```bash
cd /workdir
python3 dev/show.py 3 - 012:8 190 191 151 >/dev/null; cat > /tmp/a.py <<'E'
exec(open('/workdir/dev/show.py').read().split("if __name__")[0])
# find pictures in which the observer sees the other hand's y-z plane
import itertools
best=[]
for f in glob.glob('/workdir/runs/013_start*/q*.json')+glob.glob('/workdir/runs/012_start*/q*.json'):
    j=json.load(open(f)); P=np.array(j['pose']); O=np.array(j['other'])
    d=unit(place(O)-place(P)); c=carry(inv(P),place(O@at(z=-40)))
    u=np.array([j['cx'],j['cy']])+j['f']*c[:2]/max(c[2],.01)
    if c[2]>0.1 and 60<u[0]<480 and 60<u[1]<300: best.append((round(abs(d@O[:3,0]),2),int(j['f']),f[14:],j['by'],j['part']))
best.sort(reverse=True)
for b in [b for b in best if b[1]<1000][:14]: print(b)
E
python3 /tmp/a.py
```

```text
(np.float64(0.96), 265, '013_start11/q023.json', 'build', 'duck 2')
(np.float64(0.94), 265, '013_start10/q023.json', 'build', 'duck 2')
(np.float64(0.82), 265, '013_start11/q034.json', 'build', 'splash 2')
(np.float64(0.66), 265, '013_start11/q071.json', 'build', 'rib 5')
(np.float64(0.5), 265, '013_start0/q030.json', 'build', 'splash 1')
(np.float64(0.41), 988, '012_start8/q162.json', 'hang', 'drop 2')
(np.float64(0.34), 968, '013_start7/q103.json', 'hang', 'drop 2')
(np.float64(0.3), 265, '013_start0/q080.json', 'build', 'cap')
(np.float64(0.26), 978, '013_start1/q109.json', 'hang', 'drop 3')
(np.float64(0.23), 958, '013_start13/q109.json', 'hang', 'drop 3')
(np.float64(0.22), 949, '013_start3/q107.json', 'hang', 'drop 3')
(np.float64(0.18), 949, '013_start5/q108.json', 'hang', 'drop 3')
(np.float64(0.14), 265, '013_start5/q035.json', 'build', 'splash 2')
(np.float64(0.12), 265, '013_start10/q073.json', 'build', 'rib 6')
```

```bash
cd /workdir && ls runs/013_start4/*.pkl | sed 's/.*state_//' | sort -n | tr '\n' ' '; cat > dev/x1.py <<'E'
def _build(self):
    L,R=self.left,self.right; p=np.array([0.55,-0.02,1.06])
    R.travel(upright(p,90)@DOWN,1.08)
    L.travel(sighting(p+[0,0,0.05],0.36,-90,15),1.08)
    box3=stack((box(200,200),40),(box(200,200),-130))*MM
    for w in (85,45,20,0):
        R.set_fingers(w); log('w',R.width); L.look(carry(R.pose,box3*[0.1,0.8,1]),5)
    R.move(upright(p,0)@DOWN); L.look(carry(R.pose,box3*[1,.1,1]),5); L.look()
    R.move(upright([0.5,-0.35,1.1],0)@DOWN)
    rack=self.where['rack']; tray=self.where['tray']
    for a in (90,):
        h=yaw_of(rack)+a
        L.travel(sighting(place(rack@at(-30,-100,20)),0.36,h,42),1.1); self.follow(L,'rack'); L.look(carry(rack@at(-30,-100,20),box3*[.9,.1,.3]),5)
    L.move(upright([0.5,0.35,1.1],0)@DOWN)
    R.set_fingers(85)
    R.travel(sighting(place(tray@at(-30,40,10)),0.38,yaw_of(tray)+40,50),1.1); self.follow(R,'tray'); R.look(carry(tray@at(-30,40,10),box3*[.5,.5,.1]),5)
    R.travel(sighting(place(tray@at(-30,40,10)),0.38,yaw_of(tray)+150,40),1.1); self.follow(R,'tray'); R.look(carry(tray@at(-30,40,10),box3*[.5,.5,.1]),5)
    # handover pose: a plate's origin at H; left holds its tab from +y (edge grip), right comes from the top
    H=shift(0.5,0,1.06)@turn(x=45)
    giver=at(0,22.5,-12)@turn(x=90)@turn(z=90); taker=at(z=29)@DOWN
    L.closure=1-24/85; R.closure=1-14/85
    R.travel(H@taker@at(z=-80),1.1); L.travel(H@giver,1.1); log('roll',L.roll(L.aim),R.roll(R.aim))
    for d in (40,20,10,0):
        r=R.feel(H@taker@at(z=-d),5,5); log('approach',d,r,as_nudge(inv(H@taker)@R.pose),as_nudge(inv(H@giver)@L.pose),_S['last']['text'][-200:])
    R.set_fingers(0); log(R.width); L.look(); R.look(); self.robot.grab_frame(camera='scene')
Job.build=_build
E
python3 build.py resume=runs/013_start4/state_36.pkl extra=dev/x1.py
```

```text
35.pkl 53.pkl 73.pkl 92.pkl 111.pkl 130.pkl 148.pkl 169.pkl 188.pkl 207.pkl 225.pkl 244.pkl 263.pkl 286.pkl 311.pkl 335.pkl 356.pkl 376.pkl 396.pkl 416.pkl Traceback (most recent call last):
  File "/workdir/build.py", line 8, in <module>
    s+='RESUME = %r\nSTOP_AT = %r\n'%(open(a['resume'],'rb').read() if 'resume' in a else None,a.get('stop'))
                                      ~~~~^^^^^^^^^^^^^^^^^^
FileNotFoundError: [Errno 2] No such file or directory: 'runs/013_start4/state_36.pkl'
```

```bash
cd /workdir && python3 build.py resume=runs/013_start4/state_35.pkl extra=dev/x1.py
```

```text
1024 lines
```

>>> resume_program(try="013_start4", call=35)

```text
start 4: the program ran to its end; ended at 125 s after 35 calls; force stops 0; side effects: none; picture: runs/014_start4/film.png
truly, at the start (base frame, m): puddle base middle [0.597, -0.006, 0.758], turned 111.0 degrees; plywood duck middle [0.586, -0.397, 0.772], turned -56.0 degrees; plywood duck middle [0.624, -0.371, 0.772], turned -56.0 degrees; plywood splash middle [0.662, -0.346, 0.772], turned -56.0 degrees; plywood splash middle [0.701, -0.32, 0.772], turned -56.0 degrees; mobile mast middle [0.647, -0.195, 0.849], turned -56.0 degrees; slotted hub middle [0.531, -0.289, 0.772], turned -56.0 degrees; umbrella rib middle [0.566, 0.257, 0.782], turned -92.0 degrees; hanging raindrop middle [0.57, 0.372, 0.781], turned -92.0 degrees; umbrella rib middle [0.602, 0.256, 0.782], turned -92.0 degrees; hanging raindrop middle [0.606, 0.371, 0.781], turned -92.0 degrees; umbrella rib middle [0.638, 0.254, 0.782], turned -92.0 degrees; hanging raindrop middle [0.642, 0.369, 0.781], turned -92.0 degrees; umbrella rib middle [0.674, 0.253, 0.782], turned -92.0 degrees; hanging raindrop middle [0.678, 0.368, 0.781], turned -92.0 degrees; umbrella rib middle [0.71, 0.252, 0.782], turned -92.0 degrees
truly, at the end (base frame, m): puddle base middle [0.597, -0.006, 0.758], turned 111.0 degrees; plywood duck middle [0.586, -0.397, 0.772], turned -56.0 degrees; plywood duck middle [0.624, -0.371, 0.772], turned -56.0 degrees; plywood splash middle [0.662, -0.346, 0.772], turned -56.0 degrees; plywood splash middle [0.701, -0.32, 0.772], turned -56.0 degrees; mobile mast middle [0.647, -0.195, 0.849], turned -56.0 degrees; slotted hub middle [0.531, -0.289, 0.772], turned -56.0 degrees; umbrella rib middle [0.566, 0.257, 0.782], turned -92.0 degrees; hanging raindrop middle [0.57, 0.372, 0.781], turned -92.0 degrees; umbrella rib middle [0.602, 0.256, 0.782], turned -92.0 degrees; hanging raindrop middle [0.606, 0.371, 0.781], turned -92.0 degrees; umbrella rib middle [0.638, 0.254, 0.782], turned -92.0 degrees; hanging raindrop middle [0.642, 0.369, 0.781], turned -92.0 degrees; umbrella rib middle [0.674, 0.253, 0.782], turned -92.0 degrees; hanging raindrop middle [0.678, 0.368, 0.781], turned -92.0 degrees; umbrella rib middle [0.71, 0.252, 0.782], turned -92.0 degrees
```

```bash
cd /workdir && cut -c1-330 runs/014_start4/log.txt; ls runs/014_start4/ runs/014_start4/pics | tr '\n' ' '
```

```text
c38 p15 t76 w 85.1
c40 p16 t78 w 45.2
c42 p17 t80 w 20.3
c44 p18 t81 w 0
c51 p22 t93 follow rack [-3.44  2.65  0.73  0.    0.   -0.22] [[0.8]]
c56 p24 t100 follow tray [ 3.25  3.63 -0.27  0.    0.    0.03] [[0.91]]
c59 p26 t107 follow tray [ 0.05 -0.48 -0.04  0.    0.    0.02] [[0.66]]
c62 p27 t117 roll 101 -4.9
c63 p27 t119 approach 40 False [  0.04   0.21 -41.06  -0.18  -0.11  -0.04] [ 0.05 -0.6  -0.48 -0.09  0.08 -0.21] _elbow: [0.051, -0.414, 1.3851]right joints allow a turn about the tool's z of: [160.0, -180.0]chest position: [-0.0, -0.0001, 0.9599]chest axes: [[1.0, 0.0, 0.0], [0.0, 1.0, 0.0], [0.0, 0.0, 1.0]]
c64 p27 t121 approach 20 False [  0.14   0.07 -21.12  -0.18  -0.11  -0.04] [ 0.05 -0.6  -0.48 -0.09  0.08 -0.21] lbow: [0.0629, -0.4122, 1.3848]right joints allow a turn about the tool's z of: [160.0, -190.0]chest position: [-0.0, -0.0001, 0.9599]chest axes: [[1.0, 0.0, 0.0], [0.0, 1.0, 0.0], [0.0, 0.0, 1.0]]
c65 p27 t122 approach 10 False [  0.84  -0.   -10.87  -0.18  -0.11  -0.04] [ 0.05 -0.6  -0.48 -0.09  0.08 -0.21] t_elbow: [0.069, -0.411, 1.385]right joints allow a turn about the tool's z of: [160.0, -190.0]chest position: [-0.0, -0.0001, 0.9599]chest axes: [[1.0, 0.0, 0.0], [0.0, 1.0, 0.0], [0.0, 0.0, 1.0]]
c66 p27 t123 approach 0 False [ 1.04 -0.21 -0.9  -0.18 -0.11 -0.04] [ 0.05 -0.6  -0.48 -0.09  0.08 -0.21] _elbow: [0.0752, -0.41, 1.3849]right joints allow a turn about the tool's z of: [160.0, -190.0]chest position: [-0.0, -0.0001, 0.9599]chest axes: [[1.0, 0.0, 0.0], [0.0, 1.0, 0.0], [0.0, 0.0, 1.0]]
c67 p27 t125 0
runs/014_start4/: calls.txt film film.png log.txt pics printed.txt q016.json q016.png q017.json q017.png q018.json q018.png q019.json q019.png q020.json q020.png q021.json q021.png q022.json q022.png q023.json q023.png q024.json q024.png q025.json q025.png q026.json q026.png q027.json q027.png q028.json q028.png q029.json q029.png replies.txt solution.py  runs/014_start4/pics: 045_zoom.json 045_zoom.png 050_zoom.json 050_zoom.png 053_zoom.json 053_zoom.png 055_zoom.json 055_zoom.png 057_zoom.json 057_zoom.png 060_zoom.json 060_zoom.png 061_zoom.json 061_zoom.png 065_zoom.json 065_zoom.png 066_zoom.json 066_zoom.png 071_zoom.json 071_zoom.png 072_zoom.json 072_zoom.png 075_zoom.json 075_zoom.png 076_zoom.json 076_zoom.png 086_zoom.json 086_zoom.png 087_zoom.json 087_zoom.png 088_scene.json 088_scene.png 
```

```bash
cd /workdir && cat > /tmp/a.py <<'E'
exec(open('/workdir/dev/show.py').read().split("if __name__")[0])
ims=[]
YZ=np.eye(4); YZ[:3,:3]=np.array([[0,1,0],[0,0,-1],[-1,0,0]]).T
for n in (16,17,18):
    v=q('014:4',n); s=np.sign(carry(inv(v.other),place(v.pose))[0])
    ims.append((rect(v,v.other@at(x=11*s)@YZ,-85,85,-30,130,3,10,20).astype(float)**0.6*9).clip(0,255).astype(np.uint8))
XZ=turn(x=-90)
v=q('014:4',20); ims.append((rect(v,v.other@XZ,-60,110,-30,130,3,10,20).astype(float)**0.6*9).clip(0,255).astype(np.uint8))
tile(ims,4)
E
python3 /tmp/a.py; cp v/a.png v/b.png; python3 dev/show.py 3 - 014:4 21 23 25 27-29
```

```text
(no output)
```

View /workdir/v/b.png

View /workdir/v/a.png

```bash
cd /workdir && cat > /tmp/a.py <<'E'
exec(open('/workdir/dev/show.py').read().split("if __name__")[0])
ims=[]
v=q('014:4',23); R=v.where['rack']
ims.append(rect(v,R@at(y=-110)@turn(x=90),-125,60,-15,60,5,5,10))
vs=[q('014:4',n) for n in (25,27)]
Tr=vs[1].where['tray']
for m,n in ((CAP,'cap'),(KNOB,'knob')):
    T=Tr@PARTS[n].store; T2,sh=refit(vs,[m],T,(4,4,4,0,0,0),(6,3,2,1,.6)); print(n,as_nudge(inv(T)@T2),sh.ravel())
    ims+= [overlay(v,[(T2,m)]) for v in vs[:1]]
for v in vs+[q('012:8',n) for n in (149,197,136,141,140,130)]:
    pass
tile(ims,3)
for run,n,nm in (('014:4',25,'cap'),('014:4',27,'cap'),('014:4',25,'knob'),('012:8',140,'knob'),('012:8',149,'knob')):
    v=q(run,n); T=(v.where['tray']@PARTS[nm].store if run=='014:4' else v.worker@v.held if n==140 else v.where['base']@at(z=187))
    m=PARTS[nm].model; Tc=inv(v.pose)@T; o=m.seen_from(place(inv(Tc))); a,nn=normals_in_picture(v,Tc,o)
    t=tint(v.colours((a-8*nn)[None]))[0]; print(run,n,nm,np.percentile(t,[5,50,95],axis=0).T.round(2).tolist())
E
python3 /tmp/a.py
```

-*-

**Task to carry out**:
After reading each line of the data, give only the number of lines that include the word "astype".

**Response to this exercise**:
2